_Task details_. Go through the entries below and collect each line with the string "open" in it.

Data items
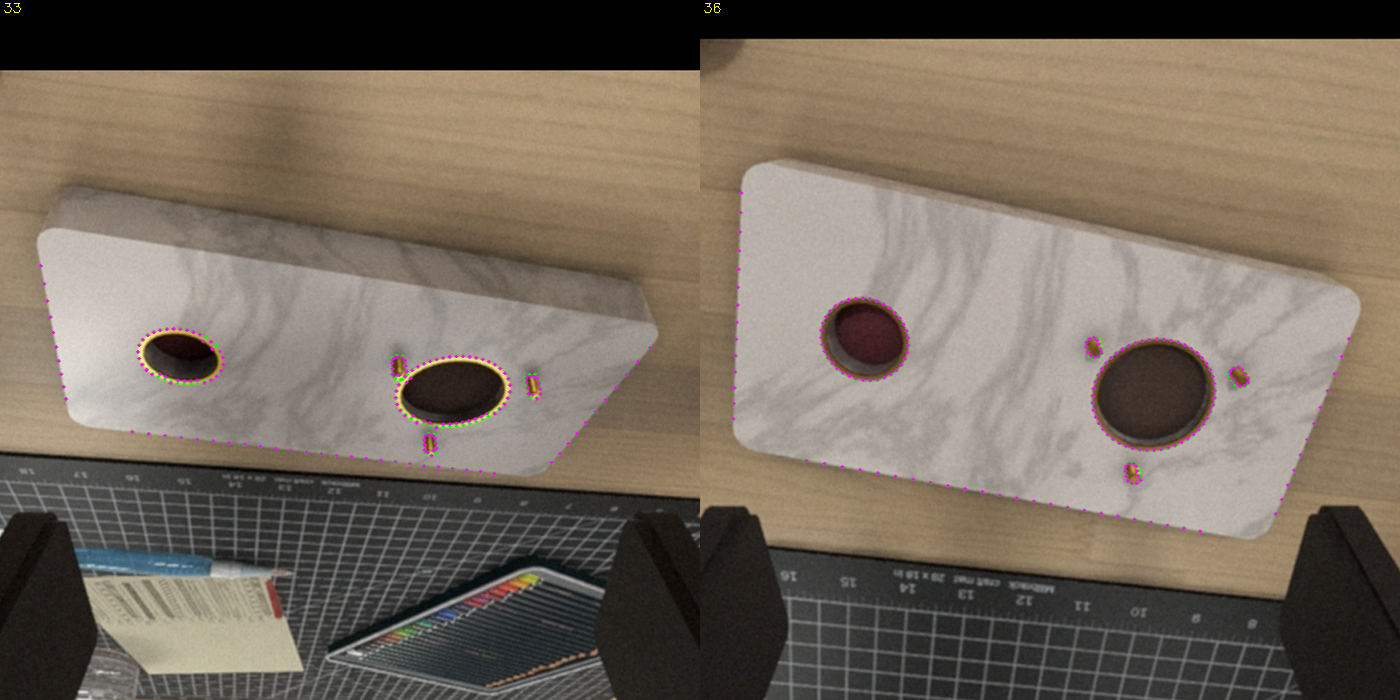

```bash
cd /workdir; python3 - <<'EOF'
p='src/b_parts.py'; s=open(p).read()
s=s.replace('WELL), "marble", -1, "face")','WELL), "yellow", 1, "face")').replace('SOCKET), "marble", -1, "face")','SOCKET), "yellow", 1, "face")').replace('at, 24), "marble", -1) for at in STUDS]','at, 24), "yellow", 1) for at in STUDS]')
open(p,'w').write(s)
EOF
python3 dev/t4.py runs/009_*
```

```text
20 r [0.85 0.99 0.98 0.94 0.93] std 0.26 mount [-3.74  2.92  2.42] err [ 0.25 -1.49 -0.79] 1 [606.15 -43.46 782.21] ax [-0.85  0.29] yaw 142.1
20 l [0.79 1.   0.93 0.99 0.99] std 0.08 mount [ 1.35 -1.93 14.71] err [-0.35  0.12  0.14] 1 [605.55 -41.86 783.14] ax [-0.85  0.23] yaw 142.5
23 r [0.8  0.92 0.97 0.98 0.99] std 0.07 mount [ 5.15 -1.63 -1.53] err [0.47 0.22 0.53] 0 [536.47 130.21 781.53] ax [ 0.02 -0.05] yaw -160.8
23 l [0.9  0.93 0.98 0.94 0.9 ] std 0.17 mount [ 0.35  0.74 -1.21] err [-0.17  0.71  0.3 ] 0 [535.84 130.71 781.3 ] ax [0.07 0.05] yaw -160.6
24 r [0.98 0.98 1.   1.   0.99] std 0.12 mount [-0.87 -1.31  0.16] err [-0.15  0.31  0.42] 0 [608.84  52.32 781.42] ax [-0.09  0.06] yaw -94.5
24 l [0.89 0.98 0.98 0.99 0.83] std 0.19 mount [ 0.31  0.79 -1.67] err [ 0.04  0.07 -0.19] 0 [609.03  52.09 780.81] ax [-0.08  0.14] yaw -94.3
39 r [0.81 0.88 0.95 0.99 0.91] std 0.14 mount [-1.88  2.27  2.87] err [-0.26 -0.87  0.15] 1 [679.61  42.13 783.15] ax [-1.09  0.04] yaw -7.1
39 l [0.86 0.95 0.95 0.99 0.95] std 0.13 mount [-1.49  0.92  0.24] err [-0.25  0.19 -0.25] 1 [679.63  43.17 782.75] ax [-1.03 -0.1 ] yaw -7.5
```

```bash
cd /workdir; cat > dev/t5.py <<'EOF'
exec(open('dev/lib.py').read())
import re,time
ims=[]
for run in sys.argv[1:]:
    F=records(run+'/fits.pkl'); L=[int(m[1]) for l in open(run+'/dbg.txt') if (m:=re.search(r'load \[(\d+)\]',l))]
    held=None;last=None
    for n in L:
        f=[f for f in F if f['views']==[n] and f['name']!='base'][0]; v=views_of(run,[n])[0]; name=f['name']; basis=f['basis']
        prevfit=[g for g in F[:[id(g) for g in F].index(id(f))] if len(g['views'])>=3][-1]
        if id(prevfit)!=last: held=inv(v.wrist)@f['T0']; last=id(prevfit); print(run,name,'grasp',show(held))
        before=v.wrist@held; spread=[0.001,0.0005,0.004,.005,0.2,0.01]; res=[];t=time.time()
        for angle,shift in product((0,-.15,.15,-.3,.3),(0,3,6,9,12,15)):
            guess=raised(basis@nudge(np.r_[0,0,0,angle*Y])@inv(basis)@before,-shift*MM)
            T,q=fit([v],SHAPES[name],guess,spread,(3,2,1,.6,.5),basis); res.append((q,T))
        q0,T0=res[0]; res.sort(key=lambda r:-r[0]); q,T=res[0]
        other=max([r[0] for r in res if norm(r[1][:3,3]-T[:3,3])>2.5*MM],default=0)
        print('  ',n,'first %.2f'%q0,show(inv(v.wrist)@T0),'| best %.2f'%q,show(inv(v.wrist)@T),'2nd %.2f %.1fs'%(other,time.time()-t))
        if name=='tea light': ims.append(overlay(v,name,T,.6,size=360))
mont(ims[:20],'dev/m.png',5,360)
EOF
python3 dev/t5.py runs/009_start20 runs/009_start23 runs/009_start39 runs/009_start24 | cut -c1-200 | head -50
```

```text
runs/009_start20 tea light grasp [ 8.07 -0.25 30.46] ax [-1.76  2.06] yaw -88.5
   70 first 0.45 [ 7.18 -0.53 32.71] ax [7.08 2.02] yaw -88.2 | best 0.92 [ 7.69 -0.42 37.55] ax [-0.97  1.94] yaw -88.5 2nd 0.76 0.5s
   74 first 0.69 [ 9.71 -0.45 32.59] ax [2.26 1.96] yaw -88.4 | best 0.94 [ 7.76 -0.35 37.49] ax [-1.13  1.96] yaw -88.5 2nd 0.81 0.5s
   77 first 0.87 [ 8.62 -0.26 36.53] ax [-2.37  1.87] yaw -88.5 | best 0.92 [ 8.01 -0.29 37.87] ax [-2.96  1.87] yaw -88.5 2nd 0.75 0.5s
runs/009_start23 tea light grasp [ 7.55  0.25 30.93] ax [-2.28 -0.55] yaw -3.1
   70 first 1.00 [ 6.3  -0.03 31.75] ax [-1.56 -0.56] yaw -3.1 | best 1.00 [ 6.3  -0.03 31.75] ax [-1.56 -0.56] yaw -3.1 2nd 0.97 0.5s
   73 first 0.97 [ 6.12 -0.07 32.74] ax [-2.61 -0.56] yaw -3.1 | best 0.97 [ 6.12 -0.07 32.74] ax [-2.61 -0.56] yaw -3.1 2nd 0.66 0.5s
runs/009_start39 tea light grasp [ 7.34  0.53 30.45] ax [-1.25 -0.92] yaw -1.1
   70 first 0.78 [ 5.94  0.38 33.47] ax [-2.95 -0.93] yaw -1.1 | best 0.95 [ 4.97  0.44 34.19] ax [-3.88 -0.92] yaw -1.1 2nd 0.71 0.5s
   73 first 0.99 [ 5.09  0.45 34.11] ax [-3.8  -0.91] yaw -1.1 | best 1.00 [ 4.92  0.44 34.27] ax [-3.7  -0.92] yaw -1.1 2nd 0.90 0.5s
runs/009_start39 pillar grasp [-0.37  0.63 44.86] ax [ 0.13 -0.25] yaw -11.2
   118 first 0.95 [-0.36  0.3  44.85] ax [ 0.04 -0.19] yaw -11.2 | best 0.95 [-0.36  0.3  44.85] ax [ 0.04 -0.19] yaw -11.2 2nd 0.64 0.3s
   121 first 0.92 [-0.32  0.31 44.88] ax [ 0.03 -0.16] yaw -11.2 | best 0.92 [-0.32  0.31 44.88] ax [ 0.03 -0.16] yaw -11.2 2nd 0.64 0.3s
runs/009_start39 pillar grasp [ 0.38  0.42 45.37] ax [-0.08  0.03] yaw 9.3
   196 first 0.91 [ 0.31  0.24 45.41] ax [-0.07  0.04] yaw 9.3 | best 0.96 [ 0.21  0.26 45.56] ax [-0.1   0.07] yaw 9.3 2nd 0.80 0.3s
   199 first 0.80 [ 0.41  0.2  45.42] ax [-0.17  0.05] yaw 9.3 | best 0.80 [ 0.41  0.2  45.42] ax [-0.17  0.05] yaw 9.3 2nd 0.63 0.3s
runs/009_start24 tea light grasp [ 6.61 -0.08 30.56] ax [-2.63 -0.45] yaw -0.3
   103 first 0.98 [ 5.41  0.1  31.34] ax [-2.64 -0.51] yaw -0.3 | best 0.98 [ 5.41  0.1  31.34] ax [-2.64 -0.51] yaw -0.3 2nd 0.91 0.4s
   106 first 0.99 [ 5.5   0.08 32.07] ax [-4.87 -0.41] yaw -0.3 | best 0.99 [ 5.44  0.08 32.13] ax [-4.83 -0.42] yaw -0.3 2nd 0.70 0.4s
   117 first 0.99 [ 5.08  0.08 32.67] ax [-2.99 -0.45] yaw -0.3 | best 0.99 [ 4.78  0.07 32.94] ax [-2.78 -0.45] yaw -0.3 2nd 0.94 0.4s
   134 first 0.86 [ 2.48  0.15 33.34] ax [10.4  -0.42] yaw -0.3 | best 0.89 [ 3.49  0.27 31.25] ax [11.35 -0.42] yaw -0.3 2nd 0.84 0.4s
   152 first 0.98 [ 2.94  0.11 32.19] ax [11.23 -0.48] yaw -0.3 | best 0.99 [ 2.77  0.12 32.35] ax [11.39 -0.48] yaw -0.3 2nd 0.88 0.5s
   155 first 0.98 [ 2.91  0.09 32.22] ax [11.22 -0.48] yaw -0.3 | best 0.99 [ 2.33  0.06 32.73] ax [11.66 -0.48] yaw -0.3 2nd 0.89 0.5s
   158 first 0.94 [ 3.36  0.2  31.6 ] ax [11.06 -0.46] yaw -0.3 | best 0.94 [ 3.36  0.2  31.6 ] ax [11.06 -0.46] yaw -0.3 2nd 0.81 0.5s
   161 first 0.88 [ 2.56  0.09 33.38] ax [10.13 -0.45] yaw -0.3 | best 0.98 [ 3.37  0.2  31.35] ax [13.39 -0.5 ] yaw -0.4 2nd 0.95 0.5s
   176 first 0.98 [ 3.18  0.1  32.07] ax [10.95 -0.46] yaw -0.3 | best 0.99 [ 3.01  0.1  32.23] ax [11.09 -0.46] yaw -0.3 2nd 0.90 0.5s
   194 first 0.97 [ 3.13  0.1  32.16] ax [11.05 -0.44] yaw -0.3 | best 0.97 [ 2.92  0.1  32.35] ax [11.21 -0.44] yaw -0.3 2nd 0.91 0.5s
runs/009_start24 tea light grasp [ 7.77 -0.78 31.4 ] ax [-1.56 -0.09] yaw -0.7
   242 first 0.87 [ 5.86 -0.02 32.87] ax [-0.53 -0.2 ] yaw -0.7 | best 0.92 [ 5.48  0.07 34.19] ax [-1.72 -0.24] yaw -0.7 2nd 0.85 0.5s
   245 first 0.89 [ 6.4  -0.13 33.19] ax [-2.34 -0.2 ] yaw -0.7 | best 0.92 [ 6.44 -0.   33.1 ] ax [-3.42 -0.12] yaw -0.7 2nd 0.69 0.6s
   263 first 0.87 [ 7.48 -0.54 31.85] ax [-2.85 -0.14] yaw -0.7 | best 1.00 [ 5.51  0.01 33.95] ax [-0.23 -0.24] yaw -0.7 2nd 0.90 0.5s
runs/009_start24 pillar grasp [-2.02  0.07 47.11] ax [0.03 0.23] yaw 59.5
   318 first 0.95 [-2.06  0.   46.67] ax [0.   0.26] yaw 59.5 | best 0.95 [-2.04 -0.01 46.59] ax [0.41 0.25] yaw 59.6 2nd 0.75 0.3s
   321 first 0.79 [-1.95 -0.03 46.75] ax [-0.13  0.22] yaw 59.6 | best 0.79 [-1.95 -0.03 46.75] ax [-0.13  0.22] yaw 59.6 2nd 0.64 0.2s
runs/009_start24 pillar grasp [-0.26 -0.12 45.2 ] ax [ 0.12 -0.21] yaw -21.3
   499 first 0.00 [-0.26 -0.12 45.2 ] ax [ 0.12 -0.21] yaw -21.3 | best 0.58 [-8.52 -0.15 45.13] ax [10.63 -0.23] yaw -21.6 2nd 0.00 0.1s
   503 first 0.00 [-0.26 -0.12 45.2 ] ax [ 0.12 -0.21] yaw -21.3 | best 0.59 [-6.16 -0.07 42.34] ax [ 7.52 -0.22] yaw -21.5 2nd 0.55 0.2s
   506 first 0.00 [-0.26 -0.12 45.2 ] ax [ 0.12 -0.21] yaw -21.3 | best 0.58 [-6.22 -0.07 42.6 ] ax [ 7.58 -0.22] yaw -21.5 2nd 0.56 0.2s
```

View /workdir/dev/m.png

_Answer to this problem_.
p='src/b_parts.py'; s=open(p).read()
open(p,'w').write(s)
exec(open('dev/lib.py').read())
    F=records(run+'/fits.pkl'); L=[int(m[1]) for l in open(run+'/dbg.txt') if (m:=re.search(r'load \[(\d+)\]',l))]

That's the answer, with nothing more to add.